Across-the-board sequestration cuts for an array of federal government functions are beginning to take a toll on travel to and within the United States. And that means trouble for tourism, an NTA leader warns.
“NTA is very concerned that cutbacks in funding will have negative impacts on visitation, jobs, the U.S. economy and the balance of trade,” said Lisa Simon, president of NTA. “Tourism is an investment that produces jobs and revenue that support the rest of the U.S. economy, and these cuts can cause serious ripple effects.”
Simon added that the sequester cuts come at a bad time. In a recent survey, NTA members reported a rebound in 2012 business following a prolonged economic slowdown, and the majority of all members projected an even brighter 2013—tour operators (59 percent), suppliers (70 percent) and DMOs (74 percent).

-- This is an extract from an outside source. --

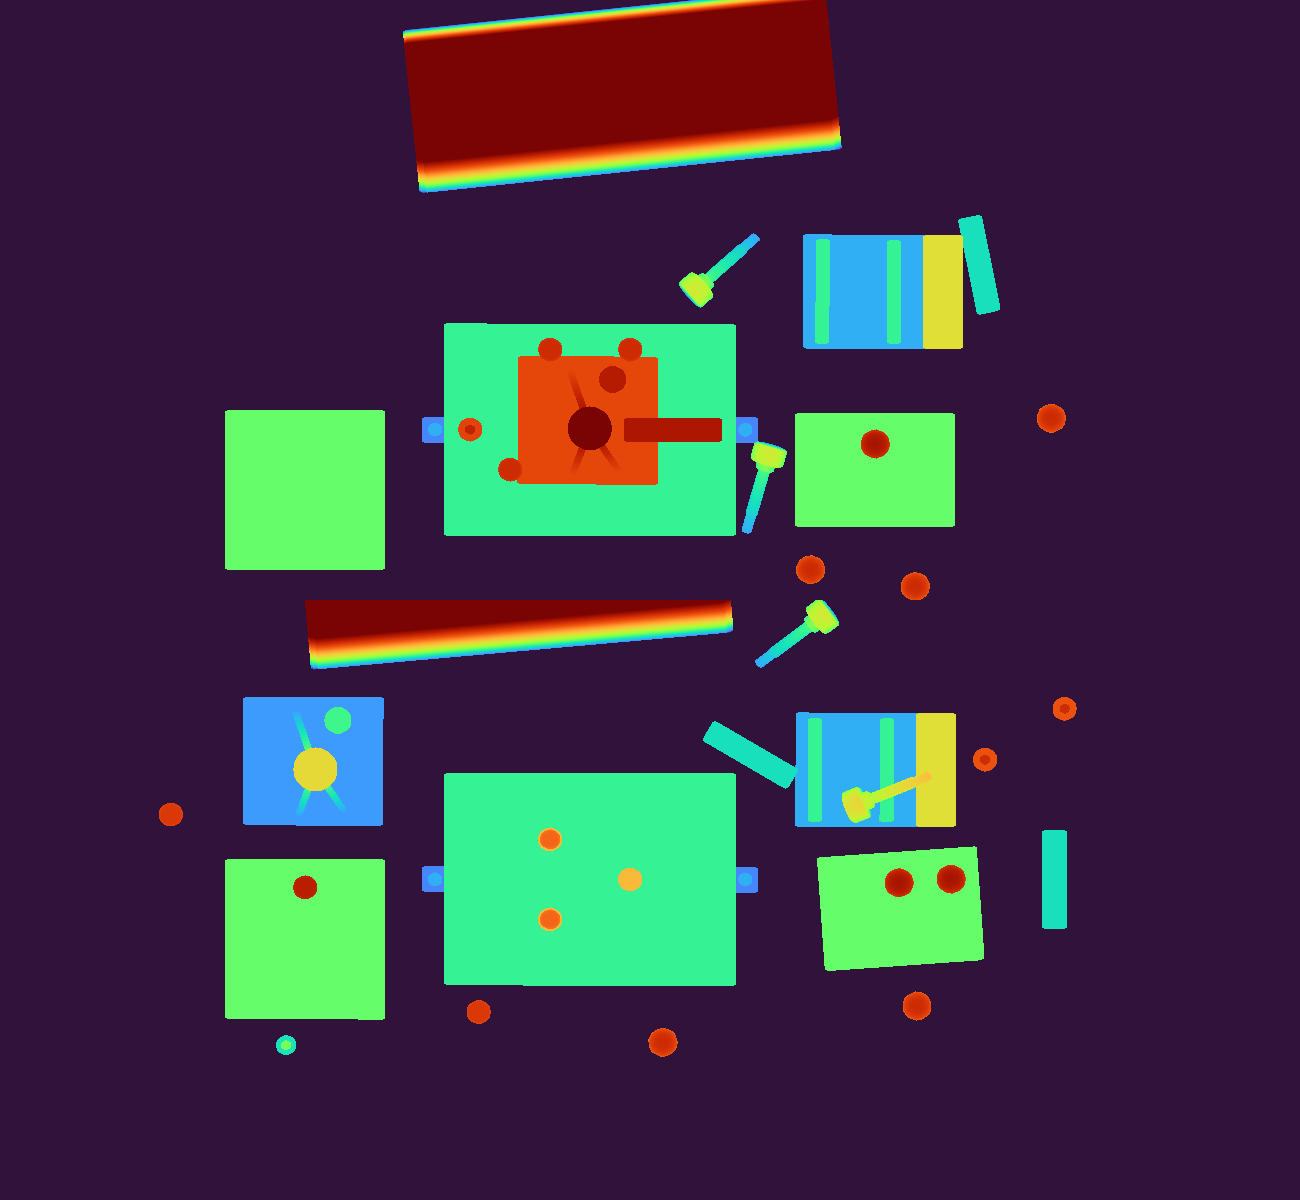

Sequestration took effect on March 1, but the full impact of federal reductions in personnel hours and operating budgets continues to mount. NTA is most closely following cuts in five areas that directly impact tourism:
• FAA air traffic controllers: Furloughs began yesterday and flight delays started today.
• Transportation Security Administration personnel
• Customs and Border Protection officers at airports and border crossings
• consulate offices overseas, which process visas and conduct interviews
• federal parks and public lands, where staffing reductions will limit or delay access
Simon said NTA is also watching for increased fees at U.S. national parks, diverted operational funds for parks and public lands, and changes to funding for marketing the United States as an international destination.“NTA will keep a close eye on how these issues impact the travel economy and our members’ livelihoods, and we will work with other travel organizations to inform Congress and the Obama administration about the significant, adverse effects of sequestration,” said Simon. “The travel sector must increase its efforts to help public policy makers understand the threat of reduced funding.”